Best Time Saving Skill

On any given day of the week or month, there is always a ton to do. What I like to do is take 10 minutes at the beginning of the week, or even on a Friday, and create a list of things that need to get done.

Then, every morning when I come in, I take a small post-it and write down the priorities that I think can be finished that day. It helps keep me super focused on just that one post-it note. If it doesn’t fit on a post-it note, it’s too much stuff!

I also batch things a lot. I try to batch all of my meetings in the afternoon and keep my mornings clear for other tasks. It doesn’t always work in a team of over 60 people where you have to make concessions for other people’s schedules, but it is the ideal.

What does your team look like and how has it evolved?

The marketing team consists of 9 people and that’s actually pretty good for Uberflip’s current size. When we look at the company growth in general, there is a lot happening in the sales side of the house, which is always a good indicator.

When I first started, the marketing team was all of 2 people. We were also doing a very different type of marketing because, at the time, Uberflip was really focused on the SMB market at a low price point. It was pretty much a self-serve funnel; people would sign up on the website for a free trial and then convert at some point.
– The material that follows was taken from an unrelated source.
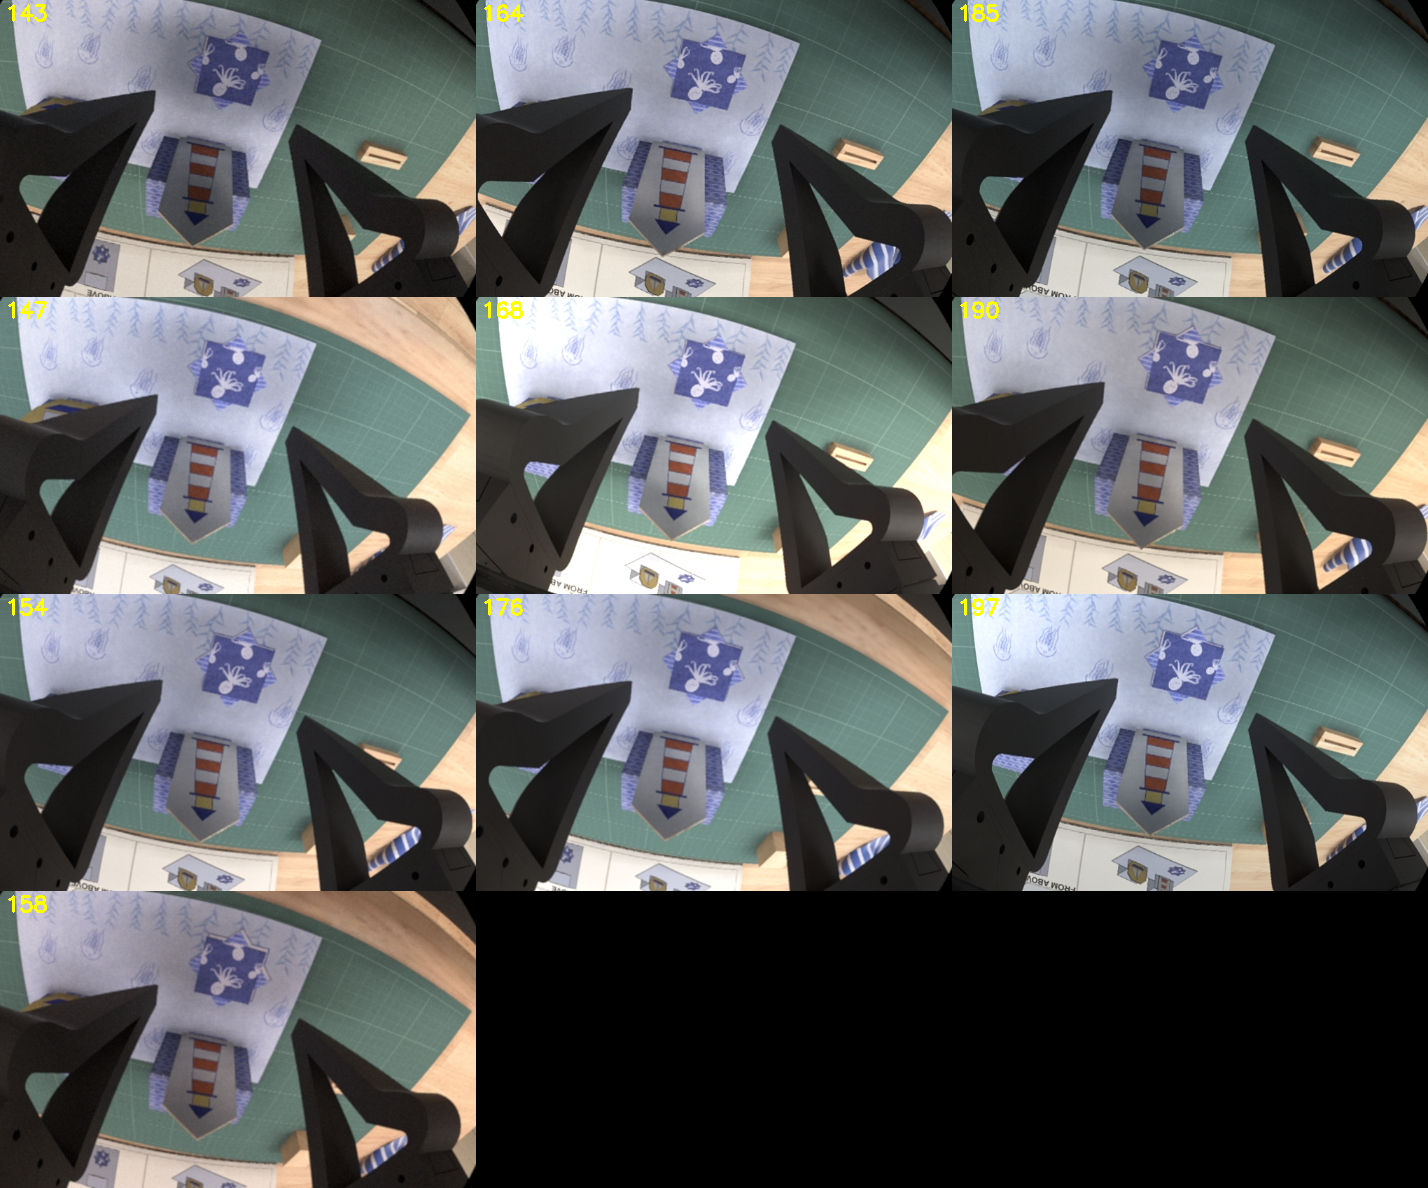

For a while, that was what we were trying to optimize, but as the product started to evolve and the market started to take shape, we saw an opportunity in the upper- to mid-market and enterprise space. Now, we are more focused on building a marketing and sales engine.

What is the greatest piece of marketing advice you have ever received?

“Always bring people along for the ride.”Whether it is marketing or any other discipline, if you are building and working with a team, it is extremely important to be in constant communication so your visions and goals align. Constantly communicate and realign—even if it feels repetitive.

How do you define value of a product and how do you deliver or communicate that value?

You have to first fundamentally understand your customer and understand what value looks like for them. It is not about what you perceive to be the value, but rather what value your customer is deriving from the product. The only way you are going to find that out is by talking to people.

Once you understand that, and you have internalized it yourself, then you can think about translating their value into something that speaks to other people who are like them.The thing to remember is, that as the product evolves, your messaging should evolve with it. Understand how people associate value with each stage of their journey.

How do you suggest that others find their way through the field of marketing?

1. Stay on top of what you're interested in.

2. Start to execute. The more you do, the more you learn. 

What are some of the things you look for when you hire someone for your team?

Obviously it varies a little bit from role to role, but some of the key things that I like to see is somebody who asks questions, is curious, and is obviously a learner who not only wants to learn new things, but is good at learning and views it as a constant evolutionary process.

I look for a combination of whether you have the skill set as well as the right sort of mindset to fit into our team. It is really about getting to know the person, making sure they have the right mentality and attitude. We like people who are enthusiastic about what they do as well as about Uberflip.